Tuesday, March 14, 2017

The question mark: 2017 Player Preview for Aaron Nola

Aaron Nola could be a future ace. Through his first 25 starts, he looked the part. The young right-hander had tossed 155 frames of 3.12 ERA, with 153 strikeouts against 18 home runs and 34 walks.
Then he turned into a 6-foot-2, 195 pound batting tee. From June 11 to July 28, he gave up 54 hits and 14 walks in 33 innings. What was strange was that he only gave up three home runs and struck out 36 batters.
This is the sixth in a series previewing the 2017 Philadelphia Phillies. The previous post looked at Vincent Velasquez. This post looks at the impact of Aaron Nola's health.
Nola's health is likely the key to where the Phillies finish in the standings.

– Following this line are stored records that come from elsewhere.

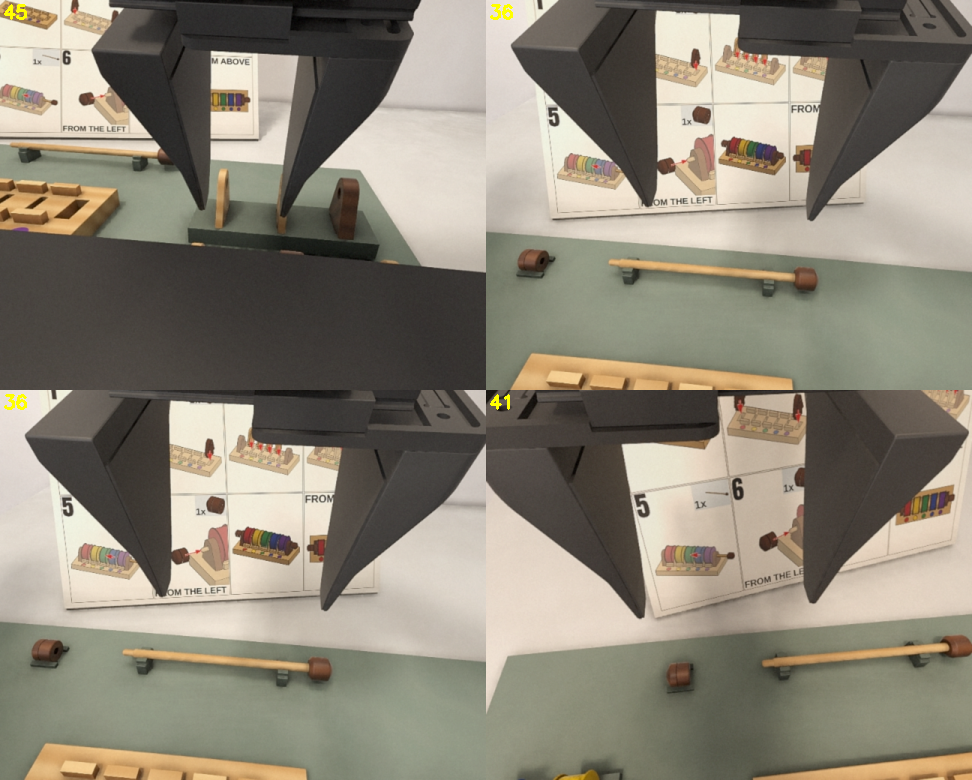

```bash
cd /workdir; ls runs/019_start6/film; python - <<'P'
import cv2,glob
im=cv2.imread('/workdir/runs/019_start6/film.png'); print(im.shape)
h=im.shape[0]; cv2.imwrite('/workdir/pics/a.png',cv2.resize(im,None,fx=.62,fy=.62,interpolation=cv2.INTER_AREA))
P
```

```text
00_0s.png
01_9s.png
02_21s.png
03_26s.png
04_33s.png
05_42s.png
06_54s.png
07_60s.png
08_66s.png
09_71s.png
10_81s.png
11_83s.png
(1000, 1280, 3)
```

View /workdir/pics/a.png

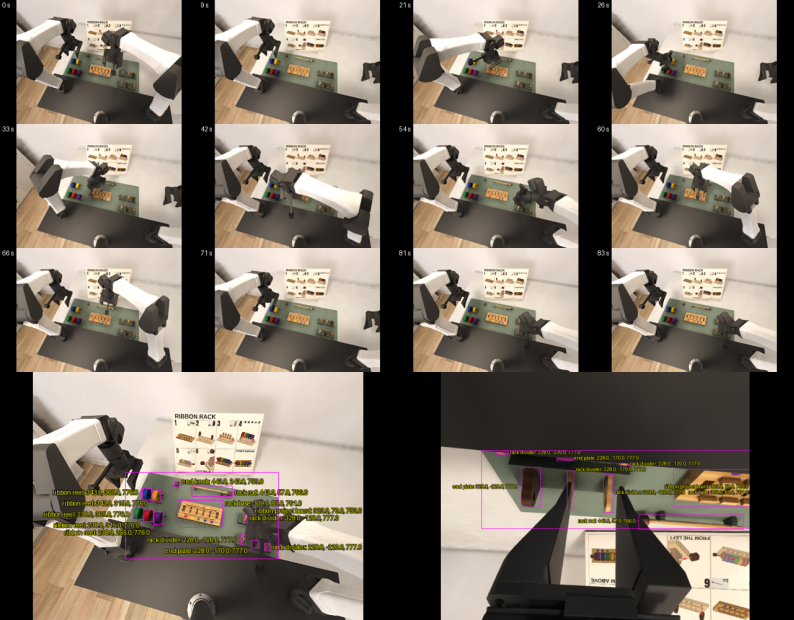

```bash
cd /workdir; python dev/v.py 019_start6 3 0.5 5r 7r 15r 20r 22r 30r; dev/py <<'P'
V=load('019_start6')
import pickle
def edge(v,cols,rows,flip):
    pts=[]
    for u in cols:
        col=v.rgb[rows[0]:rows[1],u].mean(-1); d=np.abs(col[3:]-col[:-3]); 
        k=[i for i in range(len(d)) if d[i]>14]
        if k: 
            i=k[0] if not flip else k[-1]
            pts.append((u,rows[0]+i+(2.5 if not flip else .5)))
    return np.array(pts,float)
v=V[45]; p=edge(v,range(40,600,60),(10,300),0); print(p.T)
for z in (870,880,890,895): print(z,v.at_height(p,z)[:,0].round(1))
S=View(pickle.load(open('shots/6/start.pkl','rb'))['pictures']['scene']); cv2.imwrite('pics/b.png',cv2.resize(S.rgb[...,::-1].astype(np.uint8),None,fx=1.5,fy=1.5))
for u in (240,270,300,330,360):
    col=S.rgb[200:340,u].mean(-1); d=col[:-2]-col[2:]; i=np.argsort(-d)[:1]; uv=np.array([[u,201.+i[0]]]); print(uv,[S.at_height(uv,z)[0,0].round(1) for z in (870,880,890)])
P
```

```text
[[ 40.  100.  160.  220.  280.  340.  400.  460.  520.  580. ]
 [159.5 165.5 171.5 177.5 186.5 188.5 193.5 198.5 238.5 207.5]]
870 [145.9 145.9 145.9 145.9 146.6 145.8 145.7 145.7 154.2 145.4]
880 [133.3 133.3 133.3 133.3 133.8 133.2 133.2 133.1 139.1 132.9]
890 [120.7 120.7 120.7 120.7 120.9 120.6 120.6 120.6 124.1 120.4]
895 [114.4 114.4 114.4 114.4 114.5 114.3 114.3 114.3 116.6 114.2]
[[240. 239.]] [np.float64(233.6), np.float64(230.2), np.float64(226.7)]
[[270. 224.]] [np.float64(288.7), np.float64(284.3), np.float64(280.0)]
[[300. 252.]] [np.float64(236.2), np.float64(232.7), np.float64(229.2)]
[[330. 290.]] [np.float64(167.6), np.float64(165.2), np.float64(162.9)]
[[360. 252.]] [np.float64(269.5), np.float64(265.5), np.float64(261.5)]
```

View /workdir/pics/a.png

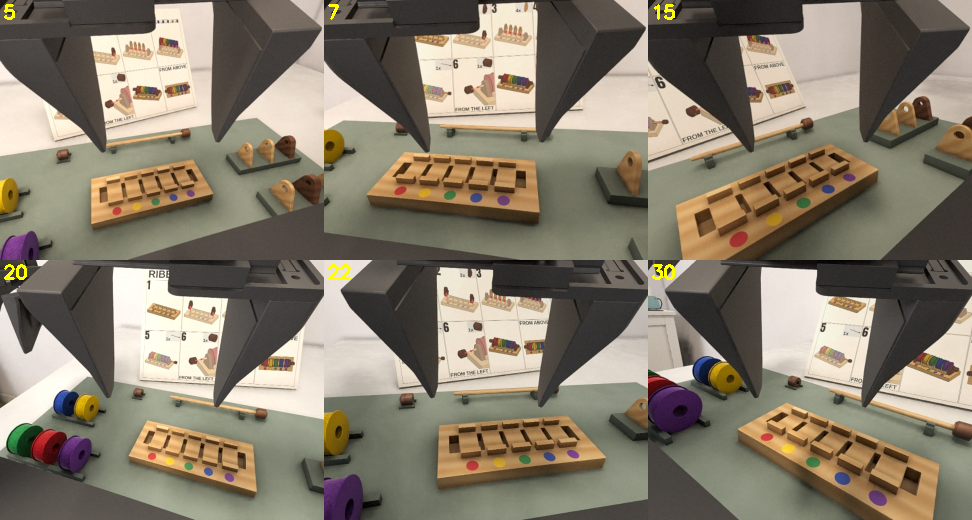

The Phillies rotation could be very good. If they're able to trot out Jeremy Hellickson, Jerad Eickhoff, Vincent Velasquez, Clay Buchholz and Aaron Nola on a regular basis, it could be a stable, reliable rotation that shocks people.
The Phils are lucky in that they also have a stable of young guns waiting in the minors: Mark Appel, Ben Lively, Jake Thompson and Zach Eflin.
We basically know what we should get out of Hellickson and Eickhoff this year - 200 innings apiece of 3.75 ERA, a 4.10-4.30 FIP and few free baserunners. Velasquez probably pitches 150 innings, some of which will be electrifying. Buchholz has a chance to be a good fourth or fifth starter.
But what can we expect of Nola, who missed the final two months of 2016 with an elbow injury that had fans fearing Tommy John surgery?
I'm willing to bet there's a correlation between how many games the Phillies start and where they finish in the win column. If he makes 0-10 starts, they're probably win 62-67 games. If he makes 11-20 starts, they can probably win 68-72 games. If he starts 21-30 games, they might win 73-77 games. If he starts 31-33 games, they might win 78-80 games.
Nola is that important because if he's starting that many games he's A. healthy and B. helping the bullpen.

Resting the bullpen

In Nola's first 12 starts in 2016, Nola made it to the seventh inning seven times. He pitched fewer than six innings just once. Go back to 2015 and look at those numbers. As a rookie, he tossed at least six frames in seven of 13 starts.
If he's healthy, you can't help but think Nola would make it through six in at least 70 percent of his starts and through seven in about 55 percent of his starts. That's likely giving the arms more rest than Jake Thompson and crew will be able to provide.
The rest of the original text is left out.